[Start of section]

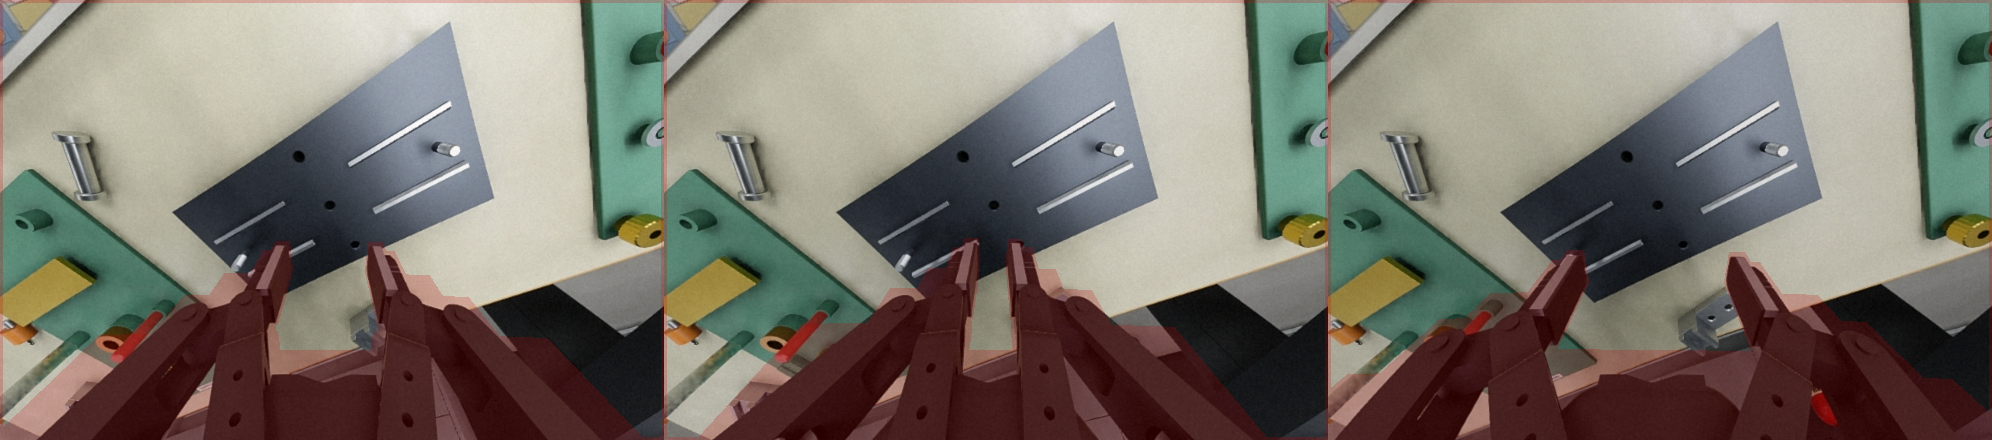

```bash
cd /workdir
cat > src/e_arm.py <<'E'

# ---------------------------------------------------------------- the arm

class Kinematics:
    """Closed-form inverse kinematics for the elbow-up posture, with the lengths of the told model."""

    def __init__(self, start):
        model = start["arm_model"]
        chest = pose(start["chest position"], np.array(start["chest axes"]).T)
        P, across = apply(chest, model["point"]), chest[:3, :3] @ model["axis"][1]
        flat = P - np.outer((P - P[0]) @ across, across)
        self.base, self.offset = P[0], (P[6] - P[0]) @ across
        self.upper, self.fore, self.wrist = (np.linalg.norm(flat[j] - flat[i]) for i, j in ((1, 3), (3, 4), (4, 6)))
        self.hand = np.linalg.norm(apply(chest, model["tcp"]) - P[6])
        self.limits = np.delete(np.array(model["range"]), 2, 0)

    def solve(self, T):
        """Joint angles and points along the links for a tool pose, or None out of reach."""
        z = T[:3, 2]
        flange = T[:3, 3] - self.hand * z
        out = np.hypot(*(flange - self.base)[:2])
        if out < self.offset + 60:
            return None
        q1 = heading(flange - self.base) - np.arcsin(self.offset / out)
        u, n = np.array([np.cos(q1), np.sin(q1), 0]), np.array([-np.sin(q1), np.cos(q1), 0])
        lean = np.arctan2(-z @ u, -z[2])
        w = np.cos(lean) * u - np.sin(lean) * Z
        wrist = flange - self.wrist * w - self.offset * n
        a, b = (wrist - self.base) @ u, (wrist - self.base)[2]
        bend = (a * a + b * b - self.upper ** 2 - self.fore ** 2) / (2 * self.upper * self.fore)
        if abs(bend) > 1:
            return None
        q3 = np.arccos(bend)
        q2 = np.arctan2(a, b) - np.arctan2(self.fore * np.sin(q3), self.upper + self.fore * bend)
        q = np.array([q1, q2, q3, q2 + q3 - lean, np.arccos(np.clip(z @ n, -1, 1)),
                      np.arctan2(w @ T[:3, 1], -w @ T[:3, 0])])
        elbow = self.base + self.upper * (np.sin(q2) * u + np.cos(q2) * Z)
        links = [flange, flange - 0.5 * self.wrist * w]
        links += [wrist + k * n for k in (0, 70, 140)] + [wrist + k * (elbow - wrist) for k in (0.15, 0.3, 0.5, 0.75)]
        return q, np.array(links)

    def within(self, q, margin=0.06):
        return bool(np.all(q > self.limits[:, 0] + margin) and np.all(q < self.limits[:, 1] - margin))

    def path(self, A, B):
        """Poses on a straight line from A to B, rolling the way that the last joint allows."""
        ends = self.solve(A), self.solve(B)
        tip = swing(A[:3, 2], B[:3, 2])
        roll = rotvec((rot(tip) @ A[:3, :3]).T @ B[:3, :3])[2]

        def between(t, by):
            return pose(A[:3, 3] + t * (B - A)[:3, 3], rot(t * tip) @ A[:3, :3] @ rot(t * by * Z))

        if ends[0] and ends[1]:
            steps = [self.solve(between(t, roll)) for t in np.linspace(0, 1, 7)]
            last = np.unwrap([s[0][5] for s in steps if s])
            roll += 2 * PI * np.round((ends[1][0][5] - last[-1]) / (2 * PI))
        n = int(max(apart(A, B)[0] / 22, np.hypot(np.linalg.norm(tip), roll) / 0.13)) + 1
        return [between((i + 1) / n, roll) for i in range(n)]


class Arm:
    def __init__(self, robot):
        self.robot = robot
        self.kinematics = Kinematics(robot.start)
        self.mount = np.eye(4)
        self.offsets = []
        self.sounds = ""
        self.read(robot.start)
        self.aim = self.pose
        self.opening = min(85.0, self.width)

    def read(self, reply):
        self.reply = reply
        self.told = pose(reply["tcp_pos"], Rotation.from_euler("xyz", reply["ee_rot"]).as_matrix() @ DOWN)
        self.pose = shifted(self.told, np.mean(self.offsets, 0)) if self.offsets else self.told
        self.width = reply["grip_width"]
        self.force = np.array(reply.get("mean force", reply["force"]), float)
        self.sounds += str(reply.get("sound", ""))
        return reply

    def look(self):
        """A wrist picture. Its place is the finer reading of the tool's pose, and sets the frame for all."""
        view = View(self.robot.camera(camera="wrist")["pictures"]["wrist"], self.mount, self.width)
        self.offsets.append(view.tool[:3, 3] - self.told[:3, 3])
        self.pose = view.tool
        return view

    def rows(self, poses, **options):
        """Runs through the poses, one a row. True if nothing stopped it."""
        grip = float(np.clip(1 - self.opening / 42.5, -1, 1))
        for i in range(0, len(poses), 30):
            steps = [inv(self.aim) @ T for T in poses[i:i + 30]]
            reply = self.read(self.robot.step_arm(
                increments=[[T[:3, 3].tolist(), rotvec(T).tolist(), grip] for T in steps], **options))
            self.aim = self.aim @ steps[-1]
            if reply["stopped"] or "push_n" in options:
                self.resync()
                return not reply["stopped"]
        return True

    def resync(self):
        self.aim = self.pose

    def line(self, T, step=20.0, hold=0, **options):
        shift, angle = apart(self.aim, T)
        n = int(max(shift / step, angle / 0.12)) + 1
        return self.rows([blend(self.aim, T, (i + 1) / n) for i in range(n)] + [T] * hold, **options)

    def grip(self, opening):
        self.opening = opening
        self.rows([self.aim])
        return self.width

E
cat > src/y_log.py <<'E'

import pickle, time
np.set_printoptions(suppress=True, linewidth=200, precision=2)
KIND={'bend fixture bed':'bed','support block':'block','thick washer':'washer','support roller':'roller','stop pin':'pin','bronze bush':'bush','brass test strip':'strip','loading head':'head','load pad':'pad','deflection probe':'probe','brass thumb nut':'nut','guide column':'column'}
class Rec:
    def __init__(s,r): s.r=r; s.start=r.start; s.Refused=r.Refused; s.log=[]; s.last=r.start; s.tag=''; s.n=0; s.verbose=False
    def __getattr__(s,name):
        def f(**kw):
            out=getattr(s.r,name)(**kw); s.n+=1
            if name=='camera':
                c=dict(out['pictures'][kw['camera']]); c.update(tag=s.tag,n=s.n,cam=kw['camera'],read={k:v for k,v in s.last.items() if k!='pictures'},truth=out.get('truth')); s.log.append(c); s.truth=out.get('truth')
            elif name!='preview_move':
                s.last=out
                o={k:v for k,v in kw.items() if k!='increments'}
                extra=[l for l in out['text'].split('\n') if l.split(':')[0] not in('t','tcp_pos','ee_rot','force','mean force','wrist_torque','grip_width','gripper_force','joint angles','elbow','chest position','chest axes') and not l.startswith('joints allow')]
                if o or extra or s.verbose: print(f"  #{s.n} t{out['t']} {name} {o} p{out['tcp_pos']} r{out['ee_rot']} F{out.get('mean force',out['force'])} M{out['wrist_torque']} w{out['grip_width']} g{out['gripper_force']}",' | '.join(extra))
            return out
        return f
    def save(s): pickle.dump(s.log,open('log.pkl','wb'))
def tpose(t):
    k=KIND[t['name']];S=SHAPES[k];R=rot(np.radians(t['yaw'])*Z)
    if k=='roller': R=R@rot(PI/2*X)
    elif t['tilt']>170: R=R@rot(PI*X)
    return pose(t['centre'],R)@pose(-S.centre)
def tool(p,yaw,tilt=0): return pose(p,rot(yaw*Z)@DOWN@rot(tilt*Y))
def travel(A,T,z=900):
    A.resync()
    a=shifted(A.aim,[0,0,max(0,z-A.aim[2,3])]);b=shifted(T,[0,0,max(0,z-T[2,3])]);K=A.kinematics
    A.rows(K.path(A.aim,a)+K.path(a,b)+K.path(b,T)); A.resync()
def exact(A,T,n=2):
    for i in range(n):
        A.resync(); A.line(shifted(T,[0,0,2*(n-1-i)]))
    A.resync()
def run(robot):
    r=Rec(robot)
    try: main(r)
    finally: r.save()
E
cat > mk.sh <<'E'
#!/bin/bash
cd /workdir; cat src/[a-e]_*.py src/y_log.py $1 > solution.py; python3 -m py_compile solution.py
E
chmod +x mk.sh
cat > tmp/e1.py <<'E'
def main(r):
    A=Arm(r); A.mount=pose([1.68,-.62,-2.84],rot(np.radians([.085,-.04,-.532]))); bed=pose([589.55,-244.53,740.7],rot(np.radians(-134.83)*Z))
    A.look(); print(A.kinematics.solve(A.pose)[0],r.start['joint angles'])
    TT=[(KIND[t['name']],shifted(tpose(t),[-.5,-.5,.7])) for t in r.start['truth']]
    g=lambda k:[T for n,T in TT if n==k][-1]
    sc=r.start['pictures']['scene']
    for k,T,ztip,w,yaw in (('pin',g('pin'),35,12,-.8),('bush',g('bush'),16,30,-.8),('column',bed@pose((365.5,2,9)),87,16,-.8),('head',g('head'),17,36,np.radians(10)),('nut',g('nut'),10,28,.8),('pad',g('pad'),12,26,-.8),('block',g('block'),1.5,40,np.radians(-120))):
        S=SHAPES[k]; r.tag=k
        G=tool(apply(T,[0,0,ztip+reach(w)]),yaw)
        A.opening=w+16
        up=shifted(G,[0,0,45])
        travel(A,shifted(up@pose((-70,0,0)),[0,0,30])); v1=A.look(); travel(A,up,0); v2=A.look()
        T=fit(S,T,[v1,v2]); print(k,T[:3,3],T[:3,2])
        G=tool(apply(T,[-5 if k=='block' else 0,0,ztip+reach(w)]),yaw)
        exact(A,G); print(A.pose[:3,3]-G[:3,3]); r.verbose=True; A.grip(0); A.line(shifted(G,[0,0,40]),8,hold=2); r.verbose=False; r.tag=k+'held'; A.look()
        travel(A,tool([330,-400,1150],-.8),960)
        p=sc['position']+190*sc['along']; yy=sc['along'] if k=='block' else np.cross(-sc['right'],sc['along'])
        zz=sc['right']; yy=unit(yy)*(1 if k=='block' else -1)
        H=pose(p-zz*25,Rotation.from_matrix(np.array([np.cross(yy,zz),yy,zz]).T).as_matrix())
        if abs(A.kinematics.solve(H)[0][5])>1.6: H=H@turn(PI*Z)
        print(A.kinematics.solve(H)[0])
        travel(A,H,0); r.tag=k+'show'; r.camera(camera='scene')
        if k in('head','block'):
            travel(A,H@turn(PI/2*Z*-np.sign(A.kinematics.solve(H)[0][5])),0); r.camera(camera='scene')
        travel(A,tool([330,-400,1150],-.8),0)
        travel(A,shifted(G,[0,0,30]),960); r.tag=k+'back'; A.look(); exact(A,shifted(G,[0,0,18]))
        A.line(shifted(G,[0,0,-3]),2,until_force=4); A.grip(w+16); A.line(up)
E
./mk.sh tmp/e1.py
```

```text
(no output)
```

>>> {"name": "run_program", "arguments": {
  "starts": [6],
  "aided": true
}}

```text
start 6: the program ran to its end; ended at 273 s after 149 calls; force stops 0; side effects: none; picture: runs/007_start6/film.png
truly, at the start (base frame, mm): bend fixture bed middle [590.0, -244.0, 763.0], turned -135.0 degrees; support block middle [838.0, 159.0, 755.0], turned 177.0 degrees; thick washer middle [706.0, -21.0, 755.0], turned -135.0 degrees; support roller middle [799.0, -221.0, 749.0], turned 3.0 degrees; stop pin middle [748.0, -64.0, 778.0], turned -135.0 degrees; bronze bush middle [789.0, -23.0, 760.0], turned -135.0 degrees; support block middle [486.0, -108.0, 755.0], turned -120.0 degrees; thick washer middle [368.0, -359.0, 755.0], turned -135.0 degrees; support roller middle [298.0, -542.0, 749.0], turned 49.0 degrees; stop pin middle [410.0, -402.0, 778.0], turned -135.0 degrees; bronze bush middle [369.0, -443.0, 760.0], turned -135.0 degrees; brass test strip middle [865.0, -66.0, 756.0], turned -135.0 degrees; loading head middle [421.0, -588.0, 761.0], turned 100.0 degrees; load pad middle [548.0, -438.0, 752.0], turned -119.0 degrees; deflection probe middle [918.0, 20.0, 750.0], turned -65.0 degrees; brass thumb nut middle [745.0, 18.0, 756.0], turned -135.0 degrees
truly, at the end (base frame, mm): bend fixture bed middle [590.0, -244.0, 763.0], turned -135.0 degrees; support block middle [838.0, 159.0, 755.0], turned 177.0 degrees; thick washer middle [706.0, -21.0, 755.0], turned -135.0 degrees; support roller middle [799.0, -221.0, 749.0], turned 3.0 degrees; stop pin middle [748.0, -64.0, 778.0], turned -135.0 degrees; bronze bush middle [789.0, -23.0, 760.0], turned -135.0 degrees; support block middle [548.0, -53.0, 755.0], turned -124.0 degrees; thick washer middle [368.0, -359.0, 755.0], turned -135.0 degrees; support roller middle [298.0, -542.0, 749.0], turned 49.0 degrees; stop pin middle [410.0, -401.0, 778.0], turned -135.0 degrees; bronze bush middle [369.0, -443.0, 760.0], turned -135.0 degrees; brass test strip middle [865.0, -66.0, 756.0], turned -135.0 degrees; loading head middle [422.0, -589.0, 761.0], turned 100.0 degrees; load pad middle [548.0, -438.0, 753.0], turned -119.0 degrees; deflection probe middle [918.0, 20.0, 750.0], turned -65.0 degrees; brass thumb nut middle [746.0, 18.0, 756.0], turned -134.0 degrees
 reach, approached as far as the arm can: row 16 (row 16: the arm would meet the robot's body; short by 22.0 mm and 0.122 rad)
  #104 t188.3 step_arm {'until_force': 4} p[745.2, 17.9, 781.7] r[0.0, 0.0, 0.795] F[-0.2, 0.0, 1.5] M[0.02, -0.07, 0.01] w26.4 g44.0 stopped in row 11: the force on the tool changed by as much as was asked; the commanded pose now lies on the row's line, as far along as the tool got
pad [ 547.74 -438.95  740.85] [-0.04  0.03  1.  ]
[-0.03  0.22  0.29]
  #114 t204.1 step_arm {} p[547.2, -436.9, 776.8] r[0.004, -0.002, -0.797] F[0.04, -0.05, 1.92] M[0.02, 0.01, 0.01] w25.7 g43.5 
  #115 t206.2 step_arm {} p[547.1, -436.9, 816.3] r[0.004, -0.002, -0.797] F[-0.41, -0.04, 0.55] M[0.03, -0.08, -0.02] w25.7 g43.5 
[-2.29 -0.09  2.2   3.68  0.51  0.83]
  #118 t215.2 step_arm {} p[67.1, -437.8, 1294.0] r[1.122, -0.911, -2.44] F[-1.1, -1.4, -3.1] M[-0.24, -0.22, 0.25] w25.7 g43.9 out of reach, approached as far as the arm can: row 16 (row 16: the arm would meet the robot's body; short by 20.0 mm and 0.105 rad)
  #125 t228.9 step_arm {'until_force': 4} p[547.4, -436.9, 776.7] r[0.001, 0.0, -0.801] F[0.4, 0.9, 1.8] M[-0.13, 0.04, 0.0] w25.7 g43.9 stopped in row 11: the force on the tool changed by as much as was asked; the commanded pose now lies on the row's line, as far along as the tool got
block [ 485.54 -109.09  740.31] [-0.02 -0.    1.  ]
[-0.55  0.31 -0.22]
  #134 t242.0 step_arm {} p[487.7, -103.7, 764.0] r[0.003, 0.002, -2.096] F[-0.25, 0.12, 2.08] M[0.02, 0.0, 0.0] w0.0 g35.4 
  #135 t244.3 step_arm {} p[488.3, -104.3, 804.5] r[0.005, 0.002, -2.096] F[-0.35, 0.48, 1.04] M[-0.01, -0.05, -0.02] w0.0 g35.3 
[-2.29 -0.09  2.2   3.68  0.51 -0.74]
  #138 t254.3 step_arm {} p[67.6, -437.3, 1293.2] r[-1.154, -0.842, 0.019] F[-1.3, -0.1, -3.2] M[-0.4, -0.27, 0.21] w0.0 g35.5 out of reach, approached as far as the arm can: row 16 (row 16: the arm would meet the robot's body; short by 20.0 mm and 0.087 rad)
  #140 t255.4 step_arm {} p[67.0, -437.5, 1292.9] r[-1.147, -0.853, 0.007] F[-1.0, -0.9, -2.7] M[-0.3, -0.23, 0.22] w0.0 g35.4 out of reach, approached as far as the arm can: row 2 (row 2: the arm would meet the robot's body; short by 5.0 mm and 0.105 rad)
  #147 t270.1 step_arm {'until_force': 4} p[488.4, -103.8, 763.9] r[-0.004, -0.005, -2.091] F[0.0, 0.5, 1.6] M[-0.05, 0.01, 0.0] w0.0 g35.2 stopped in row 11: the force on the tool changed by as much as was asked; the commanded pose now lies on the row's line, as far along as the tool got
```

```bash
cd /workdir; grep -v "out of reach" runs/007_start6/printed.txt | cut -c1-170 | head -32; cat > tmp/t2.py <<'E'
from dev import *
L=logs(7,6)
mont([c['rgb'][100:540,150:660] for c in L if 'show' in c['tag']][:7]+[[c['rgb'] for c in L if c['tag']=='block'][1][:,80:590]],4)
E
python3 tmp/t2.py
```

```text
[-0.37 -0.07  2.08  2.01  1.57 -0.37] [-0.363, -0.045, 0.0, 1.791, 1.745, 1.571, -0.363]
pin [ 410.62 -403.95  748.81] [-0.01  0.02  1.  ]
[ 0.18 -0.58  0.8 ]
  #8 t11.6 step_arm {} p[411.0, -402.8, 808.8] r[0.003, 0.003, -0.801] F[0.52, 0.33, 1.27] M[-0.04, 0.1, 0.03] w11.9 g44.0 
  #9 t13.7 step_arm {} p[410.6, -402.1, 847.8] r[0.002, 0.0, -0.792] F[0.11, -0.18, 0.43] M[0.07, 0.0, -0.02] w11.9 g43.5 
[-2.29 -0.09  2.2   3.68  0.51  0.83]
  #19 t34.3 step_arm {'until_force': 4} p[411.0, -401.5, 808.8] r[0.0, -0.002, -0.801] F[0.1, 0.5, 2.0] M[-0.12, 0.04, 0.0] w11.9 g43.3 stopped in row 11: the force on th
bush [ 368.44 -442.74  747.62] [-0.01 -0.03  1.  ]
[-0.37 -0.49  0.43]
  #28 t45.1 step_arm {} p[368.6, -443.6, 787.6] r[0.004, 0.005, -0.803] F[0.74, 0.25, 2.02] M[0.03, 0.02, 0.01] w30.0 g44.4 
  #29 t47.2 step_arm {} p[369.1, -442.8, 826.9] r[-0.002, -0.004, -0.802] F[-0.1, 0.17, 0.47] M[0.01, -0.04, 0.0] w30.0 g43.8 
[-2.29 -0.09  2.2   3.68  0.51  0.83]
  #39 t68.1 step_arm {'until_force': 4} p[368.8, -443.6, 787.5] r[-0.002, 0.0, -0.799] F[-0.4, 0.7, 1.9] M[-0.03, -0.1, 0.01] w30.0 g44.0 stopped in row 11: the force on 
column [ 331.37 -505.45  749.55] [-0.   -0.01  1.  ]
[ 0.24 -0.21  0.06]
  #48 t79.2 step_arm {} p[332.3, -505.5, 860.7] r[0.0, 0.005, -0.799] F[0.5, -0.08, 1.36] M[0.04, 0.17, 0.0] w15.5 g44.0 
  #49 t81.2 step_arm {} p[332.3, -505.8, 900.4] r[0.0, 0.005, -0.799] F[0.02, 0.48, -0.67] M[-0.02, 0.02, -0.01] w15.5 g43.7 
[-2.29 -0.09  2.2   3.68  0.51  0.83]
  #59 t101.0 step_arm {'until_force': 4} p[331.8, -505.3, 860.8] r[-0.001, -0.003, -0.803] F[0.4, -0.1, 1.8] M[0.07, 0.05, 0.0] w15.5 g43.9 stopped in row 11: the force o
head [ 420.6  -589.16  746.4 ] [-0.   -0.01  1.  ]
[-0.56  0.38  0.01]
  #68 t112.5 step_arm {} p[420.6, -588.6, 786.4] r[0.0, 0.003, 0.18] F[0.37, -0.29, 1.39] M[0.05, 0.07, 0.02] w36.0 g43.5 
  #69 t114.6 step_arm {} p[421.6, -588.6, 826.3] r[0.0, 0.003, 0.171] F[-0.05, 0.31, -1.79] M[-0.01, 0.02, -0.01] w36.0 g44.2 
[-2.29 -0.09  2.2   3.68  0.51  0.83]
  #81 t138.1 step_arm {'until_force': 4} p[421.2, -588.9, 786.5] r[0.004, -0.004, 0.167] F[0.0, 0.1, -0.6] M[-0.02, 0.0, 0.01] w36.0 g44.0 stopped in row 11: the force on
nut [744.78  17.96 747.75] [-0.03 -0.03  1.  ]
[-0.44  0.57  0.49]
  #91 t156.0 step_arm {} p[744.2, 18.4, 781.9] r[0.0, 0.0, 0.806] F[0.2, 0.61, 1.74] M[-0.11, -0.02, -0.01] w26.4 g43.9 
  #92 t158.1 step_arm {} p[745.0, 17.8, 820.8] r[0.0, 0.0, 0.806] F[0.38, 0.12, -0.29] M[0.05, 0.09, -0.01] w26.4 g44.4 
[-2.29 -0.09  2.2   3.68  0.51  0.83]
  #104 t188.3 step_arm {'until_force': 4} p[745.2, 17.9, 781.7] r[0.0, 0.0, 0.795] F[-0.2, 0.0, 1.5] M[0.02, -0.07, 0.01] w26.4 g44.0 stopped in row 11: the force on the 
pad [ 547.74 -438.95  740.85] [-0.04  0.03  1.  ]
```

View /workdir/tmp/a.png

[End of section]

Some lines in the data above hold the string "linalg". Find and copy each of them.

        self.upper, self.fore, self.wrist = (np.linalg.norm(flat[j] - flat[i]) for i, j in ((1, 3), (3, 4), (4, 6)))
        self.hand = np.linalg.norm(apply(chest, model["tcp"]) - P[6])
        n = int(max(apart(A, B)[0] / 22, np.hypot(np.linalg.norm(tip), roll) / 0.13)) + 1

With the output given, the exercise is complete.